Question

A solution of urea in water has a boiling point of 100.18°C. What is the freezing point of the same solution if \( K_f \) and \( K_b \) of water are 1.86 and 0.52 K kg mol\(^{-1}\) respectively?

• A. -0.34°C
• B. -0.22°C
• C. -0.64°C
• D. -0.32°C

Hint:

Urea is a non-electrolyte (van't Hoff factor \( i = 1 \)), so you don't need to worry about dissociation factors. For any non-electrolyte in the same solvent, the ratio \( \Delta T_f / \Delta T_b \) is always equal to \( K_f / K_b \).

Answer 1

The Correct Option is C

Concept: This problem involves the colligative properties of solutions: Elevation in Boiling Point (\( \Delta T_b \)) and Depression in Freezing Point (\( \Delta T_f \)). Both properties are proportional to the molality (\( m \)) of the solution.
• \( \Delta T_b = K_b \cdot m \)
• \( \Delta T_f = K_f \cdot m \)
• For the same solution, the molality (\( m \)) is constant, allowing us to relate the two: \( \frac{\Delta T_b}{K_b} = \frac{\Delta T_f}{K_f} \).

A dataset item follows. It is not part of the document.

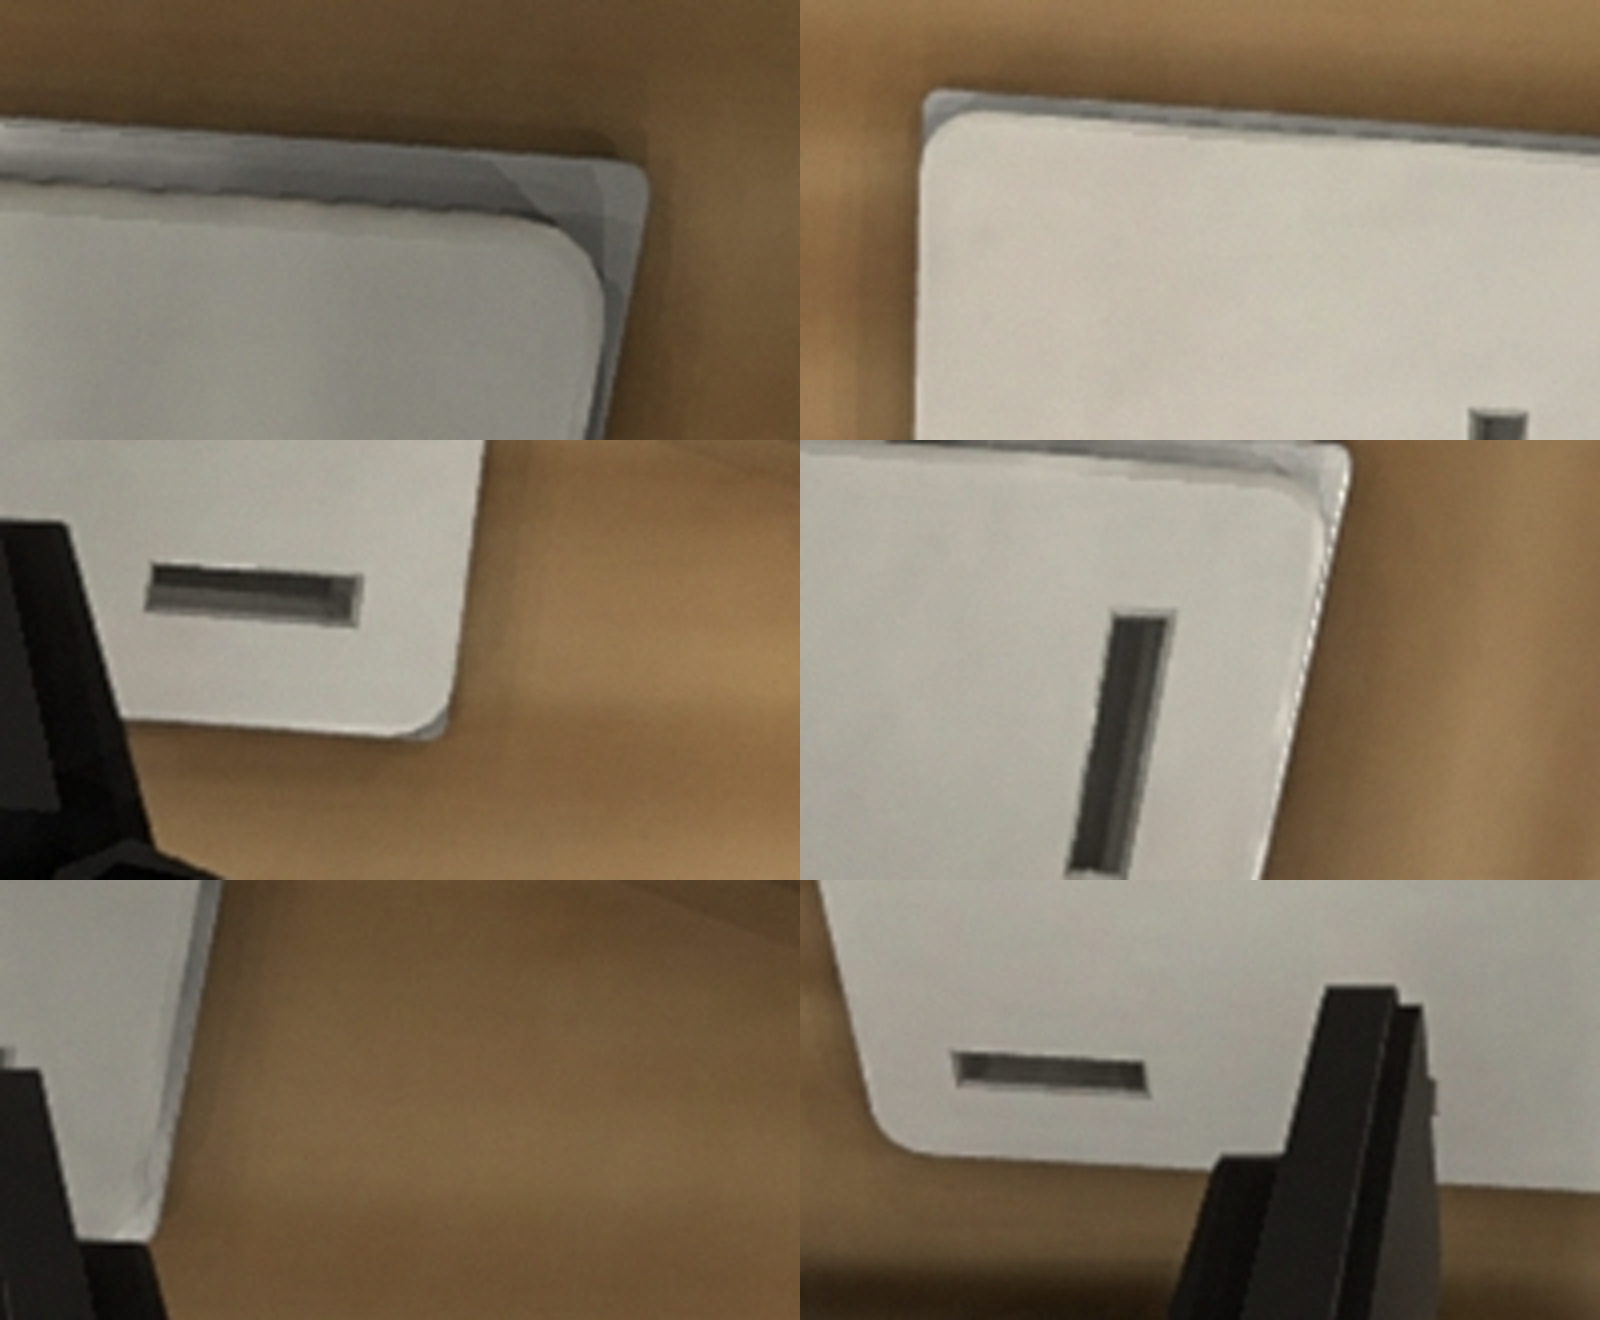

Step 1: Calculating the elevation in boiling point (\( \Delta T_b \)).
The boiling point of pure water is 100°C. \[ \Delta T_b = T_{\text{solution}} - T_{\text{pure}} = 100.18^\circ\text{C} - 100^\circ\text{C} = 0.18^\circ\text{C} \]

Step 2: Finding the depression in freezing point (\( \Delta T_f \)).
Using the ratio relationship: \[ \Delta T_f = \Delta T_b \cdot \frac{K_f}{K_b} \] \[ \Delta T_f = 0.18 \cdot \frac{1.86}{0.52} \] \[ \Delta T_f \approx 0.18 \cdot 3.577 = 0.643^\circ\text{C} \]

Step 3: Calculating the freezing point of the solution.
The freezing point of pure water is 0°C. \[ T_{\text{f(solution)}} = T_{\text{f(pure)}} - \Delta T_f = 0^\circ\text{C} - 0.643^\circ\text{C} = -0.643^\circ\text{C} \] Rounding to the nearest option, we get -0.64°C.